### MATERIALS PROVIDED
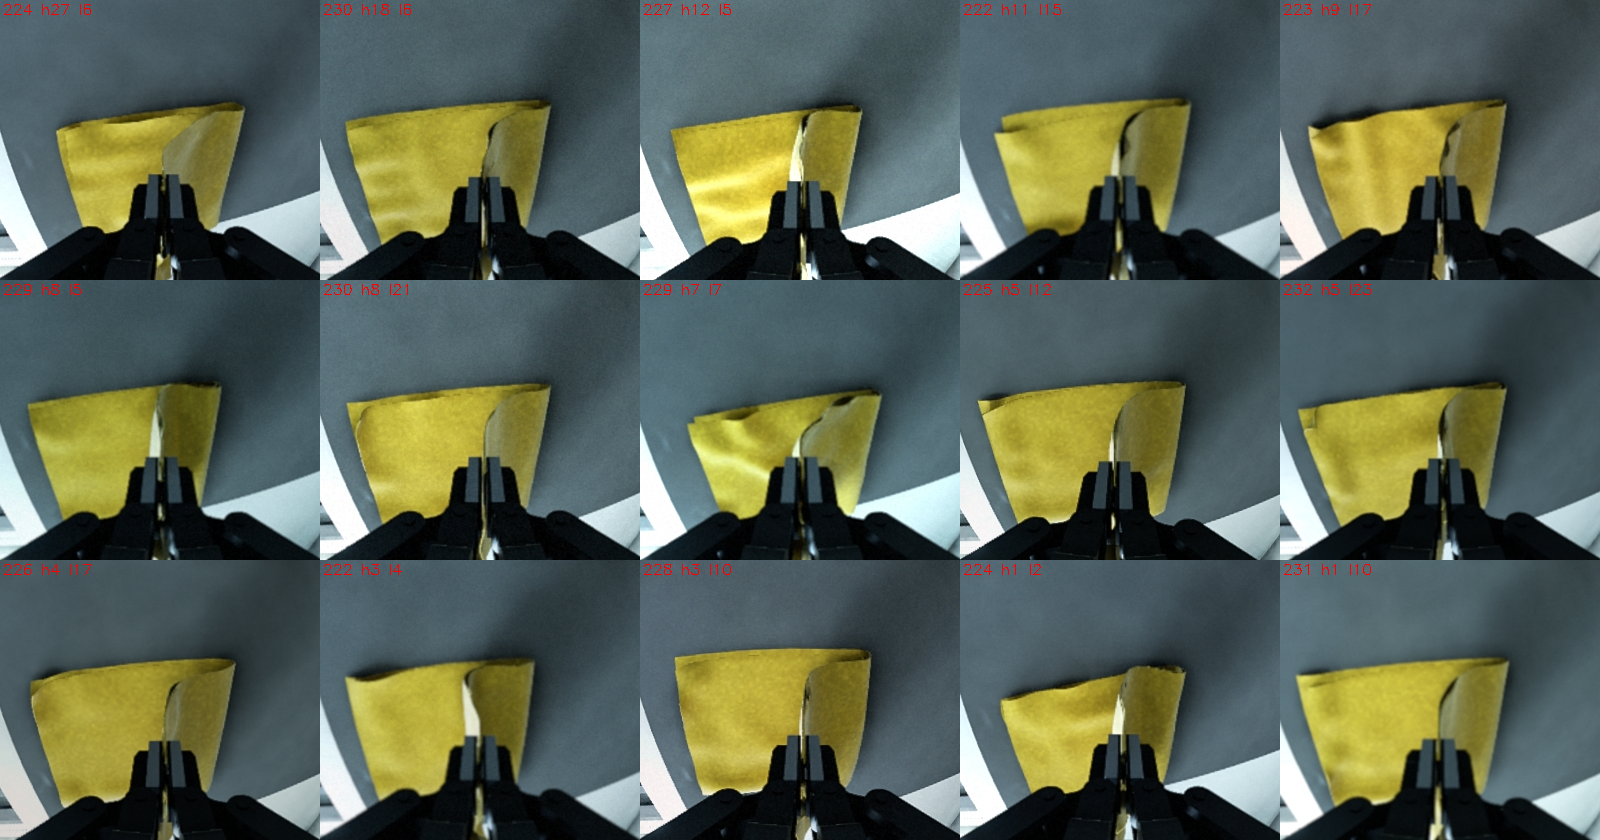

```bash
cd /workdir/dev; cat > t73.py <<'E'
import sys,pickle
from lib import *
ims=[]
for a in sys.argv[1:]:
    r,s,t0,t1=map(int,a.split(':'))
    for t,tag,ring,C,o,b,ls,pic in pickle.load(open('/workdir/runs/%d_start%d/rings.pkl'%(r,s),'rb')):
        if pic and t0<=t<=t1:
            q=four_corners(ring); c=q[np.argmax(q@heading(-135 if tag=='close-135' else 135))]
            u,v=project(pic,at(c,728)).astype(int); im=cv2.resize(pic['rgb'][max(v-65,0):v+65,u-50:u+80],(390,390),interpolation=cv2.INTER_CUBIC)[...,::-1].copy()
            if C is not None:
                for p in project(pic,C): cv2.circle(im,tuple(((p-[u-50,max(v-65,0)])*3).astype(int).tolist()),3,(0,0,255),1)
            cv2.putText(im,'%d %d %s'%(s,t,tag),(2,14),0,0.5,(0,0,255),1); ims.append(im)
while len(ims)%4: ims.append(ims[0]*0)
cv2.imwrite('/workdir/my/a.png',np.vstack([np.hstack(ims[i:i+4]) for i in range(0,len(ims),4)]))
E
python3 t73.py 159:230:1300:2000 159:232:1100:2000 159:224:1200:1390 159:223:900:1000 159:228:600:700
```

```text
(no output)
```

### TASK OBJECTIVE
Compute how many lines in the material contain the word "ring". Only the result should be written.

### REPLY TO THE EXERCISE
2